Locsin opposes selling of DFA properties abroad

Willard Cheng, ABS-CBN News

Posted at Aug 04 2020 02:11 PM

File photo of Philippine Foreign Secretary Teodoro Locsin, Jr.

MANILA - The Department of Foreign Affairs is against the sale of its properties abroad even as the agency has realigned funds for the retrofitting of its building to the government’s COVID-19 response.

In a tweet Tuesday, Foreign Affairs Secretary Teodoro Locsin, Jr. said the DFA has also turned down all proposals for the acquisition of properties abroad during the pandemic.

“The Department of Foreign Affairs opposes the sale of its properties abroad especially in key capitals. We have meanwhile turned down all proposals for the acquisition of properties abroad in this pandemic. The DFA has realigned all its retrofitting to the anti-COVID campaign,” Locsin said.

In a virtual news forum last July 1, Locsin said he has ordered to realign funds previously allotted for the retrofitting of the DFA building to the agency’s Assistance to Nationals (ATN) fund, as DFA funds to assist and repatriate distressed overseas Filipinos may be depleted by August or September.

DFA Undersecretary for Civilian Security and Consular Concerns Brigido J. Dulay said that around 45 percent of the P1.2 billion allotted for the retrofitting project had already been slashed by the Department of Budget and Management (DBM) to fund the Bayanihan to Heal As One Act. The remaining money for the project has then been ordered realigned by Locsin for the ATN.

The DFA assured OFWs who want to come home that repatriation efforts will continue.

“May natitira pa naman kaming pera. Ang feeling namin, mauubos nang mga maybe around August or September; ubos na iyan. But Secretary Locsin has already ordered to realign the funds para magkaroon ng pondo ulit," Dulay said during the July 1 virtual news forum of the Kapihan sa Manila Bay.

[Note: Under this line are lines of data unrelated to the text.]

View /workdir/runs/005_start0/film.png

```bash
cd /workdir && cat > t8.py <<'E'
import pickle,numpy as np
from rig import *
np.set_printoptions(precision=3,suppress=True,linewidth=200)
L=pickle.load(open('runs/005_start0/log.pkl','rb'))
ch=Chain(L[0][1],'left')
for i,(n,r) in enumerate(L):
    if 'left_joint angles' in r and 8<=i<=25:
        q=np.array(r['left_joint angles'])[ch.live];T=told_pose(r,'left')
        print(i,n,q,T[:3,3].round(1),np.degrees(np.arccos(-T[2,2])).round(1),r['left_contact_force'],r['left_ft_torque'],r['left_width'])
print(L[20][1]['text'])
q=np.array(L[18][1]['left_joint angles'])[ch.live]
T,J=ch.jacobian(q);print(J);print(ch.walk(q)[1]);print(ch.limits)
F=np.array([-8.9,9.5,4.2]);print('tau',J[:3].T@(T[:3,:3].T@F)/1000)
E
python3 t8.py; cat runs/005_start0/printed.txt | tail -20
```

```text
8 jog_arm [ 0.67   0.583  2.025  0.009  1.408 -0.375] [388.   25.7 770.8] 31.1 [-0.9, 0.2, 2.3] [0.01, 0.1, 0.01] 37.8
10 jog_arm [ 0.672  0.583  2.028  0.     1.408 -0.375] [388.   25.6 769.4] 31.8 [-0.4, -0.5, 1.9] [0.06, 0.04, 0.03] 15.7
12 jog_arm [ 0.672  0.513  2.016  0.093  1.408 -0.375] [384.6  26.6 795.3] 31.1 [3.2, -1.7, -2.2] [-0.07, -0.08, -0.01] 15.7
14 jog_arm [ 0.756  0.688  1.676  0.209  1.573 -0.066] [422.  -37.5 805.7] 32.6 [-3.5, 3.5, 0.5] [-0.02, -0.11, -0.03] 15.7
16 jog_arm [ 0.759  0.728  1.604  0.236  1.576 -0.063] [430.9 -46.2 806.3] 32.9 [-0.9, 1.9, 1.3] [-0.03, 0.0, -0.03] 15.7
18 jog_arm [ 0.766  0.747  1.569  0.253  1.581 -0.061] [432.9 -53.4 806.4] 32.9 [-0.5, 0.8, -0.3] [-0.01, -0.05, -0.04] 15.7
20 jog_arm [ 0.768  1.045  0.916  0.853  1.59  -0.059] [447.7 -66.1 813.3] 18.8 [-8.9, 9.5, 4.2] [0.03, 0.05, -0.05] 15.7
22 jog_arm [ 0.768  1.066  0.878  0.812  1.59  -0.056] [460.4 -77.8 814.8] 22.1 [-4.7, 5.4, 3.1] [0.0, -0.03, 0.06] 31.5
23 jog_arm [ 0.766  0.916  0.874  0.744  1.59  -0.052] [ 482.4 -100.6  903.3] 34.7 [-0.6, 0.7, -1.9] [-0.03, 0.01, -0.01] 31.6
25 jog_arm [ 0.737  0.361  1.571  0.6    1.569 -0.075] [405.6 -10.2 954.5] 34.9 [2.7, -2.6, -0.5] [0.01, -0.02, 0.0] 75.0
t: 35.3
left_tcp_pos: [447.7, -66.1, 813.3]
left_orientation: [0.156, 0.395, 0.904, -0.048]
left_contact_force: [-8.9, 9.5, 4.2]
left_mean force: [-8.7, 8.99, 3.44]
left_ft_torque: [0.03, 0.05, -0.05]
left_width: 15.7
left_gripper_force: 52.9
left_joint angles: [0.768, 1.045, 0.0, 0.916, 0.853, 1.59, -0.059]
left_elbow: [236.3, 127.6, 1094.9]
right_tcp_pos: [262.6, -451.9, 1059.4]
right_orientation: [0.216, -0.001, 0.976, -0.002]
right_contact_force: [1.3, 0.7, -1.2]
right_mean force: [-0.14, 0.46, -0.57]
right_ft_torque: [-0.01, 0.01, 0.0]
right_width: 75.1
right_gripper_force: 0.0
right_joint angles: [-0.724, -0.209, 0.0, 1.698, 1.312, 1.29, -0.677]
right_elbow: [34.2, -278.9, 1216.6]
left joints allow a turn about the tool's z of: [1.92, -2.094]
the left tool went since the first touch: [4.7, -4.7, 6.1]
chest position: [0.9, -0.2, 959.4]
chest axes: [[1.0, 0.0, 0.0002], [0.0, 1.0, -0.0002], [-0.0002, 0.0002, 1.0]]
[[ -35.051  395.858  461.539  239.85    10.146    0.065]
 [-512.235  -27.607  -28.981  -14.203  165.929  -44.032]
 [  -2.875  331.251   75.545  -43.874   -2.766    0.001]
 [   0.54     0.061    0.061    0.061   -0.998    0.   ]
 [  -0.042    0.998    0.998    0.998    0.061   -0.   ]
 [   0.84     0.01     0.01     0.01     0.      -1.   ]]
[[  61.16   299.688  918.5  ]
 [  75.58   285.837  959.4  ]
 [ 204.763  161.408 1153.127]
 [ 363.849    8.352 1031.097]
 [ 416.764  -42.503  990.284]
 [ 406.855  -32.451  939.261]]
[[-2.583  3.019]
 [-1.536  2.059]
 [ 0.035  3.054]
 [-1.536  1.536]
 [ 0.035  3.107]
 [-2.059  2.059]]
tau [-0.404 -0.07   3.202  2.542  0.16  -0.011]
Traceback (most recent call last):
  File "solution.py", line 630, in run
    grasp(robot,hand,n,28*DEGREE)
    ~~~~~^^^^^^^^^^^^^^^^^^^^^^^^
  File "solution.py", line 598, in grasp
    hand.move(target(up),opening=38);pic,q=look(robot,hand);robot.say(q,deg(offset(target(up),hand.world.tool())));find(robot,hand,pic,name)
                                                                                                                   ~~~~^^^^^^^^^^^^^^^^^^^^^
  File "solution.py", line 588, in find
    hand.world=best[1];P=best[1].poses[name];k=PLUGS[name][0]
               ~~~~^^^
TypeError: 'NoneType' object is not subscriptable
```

"So, iyong mga ibang natira na retrofitting, Secretary Locsin already ordered to realign it to the ATN para continuous ang funding namin because we also don’t want to rely on the supplemental or Bayanihan 2, and hindi pa tayo sigurado kung mapa-pass iyon,” he added. 

Locsin said he refused additional money when the President asked him if the DFA needs additional funds.

“Medyo mayabang ako e. ‘Absolutely not sir, we work with what I have and if we have to realign our budget I will, (if) I have to take it out of other operations I will and will not hesitate,’” Locsin said, explaining his decision to get rid of funds for the retrofitting of DFA buildings.
 
“We have a big budget for that (retrofitting), and I said no, that all goes to the OFWs to get them home and to take care of them, to the extent we can,” Locsin added. 
 
Meanwhile, Philippine Ambassador to US Jose Manuel “Babe” Romualdez has been pushing for the passage of a law that will create an entity to ensure Philippine properties overseas are properly maintained and managed.

Speaking to visiting Filipino journalists in November 2019, Romualdez said the proposed law is also envisioned to discourage the selling of government properties abroad. 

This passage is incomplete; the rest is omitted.